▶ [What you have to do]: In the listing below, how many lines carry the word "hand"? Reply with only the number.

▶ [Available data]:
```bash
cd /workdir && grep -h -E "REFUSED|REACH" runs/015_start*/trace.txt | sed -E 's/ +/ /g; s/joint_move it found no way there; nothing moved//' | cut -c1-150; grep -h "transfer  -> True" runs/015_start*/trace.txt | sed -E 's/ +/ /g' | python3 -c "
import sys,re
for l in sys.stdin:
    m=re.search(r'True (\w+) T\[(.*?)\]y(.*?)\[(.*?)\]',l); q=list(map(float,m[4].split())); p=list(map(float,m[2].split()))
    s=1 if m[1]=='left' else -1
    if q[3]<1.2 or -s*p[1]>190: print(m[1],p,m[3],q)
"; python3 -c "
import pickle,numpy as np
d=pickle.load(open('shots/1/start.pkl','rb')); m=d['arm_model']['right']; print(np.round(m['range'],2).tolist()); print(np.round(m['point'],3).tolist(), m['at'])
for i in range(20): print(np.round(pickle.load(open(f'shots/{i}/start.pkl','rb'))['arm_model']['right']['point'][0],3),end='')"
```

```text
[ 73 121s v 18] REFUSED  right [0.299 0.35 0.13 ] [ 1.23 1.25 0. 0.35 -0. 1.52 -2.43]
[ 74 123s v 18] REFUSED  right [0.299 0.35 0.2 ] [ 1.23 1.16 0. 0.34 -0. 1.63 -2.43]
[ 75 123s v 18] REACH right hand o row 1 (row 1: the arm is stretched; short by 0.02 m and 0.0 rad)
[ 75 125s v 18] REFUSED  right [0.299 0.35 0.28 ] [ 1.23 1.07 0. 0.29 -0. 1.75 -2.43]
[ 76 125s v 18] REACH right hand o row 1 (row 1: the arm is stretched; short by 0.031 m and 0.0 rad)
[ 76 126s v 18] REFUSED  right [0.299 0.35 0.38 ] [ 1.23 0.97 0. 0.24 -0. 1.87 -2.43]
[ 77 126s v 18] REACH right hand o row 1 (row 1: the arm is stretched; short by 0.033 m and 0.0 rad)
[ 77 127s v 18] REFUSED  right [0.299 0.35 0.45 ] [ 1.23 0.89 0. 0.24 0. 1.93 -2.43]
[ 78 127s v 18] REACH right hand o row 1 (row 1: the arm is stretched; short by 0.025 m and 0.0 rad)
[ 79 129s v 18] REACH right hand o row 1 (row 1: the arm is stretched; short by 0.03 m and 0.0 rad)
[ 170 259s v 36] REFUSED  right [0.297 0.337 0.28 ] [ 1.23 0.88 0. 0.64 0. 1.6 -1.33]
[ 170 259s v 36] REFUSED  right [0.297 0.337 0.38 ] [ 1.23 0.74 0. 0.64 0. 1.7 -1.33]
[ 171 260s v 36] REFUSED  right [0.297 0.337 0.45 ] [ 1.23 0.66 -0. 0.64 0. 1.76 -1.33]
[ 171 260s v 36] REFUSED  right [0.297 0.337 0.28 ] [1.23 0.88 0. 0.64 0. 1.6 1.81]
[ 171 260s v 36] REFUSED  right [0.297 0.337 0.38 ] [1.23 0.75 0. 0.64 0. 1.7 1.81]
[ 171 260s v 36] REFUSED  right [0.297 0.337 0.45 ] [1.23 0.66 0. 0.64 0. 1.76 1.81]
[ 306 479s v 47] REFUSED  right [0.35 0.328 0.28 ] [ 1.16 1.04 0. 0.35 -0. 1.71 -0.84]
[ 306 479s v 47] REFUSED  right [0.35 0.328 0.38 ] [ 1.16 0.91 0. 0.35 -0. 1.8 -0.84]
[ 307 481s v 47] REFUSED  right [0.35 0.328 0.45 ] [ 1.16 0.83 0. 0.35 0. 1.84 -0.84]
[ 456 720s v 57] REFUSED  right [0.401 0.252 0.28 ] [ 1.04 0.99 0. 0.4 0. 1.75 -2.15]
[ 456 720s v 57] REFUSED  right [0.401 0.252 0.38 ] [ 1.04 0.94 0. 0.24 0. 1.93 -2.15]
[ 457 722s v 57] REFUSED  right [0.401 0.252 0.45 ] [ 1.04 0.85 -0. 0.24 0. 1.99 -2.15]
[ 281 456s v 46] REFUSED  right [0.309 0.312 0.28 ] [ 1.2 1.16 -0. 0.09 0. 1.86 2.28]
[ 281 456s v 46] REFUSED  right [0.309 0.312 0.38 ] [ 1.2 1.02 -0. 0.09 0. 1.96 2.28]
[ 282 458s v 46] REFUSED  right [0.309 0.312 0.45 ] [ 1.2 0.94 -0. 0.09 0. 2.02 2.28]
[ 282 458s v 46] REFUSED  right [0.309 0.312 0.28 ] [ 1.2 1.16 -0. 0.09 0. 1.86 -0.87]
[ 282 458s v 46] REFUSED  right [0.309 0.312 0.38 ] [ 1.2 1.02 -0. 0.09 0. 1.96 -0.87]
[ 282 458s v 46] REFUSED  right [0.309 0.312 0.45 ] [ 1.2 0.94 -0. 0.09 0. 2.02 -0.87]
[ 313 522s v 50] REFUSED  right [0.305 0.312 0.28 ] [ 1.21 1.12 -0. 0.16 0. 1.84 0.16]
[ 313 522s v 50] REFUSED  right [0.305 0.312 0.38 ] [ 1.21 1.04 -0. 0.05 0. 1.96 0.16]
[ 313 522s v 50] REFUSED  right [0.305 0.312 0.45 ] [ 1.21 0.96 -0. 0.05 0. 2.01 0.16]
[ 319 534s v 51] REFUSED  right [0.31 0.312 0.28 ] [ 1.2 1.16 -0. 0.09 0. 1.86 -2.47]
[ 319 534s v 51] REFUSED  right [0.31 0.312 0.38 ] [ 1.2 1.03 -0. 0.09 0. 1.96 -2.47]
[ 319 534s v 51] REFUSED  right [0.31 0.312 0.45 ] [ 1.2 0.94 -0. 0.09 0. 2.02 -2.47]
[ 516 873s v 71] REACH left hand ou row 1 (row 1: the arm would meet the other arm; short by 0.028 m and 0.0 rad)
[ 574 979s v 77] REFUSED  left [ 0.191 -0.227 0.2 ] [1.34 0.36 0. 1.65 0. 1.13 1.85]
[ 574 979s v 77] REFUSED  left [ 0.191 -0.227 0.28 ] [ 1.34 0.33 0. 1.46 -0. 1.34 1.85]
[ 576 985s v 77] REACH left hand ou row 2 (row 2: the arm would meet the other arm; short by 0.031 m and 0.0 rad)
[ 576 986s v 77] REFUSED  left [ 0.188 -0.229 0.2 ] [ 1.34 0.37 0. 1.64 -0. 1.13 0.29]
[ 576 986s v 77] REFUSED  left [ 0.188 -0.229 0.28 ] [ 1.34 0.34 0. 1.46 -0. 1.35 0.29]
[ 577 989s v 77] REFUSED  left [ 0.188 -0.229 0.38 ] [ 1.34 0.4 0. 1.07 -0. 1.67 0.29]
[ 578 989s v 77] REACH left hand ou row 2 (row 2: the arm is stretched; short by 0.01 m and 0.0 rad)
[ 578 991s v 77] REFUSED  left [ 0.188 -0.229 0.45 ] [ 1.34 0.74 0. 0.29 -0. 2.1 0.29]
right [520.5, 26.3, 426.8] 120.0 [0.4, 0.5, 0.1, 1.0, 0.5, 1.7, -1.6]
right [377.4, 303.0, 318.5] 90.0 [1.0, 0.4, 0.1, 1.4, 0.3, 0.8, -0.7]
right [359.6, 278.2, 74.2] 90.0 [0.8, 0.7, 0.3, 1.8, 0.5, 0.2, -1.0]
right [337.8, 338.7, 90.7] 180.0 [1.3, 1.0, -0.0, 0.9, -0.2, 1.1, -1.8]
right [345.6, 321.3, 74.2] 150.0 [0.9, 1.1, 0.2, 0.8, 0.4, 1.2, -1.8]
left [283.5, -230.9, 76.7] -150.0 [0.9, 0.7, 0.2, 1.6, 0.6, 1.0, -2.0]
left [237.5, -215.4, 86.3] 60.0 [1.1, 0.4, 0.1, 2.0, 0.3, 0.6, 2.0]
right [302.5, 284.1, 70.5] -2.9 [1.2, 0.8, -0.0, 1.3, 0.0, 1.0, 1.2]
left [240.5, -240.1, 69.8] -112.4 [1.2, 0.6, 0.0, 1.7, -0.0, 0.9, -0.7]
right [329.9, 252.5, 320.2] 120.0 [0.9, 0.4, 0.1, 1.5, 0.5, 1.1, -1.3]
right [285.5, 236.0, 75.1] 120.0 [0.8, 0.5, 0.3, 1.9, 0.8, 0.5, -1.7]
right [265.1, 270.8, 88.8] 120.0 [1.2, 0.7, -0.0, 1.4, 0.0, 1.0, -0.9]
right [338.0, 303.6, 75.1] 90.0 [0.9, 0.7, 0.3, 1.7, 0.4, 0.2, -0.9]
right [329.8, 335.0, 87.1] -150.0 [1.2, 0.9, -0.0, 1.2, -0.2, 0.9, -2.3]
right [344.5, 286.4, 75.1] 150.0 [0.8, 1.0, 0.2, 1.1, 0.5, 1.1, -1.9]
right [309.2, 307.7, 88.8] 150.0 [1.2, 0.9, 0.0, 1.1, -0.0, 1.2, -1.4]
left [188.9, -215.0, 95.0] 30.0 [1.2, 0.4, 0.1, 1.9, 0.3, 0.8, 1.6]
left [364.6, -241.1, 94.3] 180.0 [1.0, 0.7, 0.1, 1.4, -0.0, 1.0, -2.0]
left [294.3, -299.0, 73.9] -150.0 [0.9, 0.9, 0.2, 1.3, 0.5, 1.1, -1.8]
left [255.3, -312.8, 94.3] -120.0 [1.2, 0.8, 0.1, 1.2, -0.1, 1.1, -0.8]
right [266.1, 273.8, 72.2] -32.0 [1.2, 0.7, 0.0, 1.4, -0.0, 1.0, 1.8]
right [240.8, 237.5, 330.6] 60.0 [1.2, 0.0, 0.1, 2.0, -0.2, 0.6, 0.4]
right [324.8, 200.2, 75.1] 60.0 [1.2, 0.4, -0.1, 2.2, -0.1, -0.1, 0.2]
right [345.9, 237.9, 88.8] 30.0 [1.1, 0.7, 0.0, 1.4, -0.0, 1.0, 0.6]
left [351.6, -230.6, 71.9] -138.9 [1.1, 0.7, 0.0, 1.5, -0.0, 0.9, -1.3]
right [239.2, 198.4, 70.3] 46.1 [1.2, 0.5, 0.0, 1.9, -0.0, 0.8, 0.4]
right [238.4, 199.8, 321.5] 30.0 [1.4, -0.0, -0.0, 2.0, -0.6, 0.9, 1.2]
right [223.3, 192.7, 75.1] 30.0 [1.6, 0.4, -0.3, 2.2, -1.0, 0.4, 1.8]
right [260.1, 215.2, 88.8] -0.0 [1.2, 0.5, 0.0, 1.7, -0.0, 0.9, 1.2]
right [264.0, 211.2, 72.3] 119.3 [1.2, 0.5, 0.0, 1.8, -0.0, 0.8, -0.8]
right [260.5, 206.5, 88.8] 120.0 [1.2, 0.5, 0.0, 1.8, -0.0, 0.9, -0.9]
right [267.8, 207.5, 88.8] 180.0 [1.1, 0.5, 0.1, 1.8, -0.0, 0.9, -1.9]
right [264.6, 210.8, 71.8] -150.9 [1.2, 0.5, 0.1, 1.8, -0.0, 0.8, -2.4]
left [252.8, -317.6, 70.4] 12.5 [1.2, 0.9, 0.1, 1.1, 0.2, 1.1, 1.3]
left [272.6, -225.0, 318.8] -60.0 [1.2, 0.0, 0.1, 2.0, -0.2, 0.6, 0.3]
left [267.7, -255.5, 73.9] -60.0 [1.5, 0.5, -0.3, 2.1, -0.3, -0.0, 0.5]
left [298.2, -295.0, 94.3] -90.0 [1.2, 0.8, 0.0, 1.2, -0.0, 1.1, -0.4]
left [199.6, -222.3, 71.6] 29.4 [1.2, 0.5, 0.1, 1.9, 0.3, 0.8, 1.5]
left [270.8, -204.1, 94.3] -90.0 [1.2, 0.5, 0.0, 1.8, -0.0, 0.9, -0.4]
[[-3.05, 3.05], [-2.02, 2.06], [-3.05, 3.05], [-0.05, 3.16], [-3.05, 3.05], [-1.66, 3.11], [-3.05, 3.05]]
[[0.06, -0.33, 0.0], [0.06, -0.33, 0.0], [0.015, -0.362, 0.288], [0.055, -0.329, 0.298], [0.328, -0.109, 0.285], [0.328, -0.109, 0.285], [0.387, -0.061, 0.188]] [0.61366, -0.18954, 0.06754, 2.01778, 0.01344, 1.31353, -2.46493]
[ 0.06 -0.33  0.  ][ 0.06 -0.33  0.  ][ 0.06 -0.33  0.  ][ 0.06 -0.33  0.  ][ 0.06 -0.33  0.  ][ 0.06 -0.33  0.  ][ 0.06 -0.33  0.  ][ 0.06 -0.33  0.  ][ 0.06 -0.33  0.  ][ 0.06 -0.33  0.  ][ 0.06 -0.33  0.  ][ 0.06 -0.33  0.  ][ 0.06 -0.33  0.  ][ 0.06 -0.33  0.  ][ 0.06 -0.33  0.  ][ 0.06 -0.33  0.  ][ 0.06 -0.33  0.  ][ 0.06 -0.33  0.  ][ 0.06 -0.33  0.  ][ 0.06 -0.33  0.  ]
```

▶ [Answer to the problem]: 8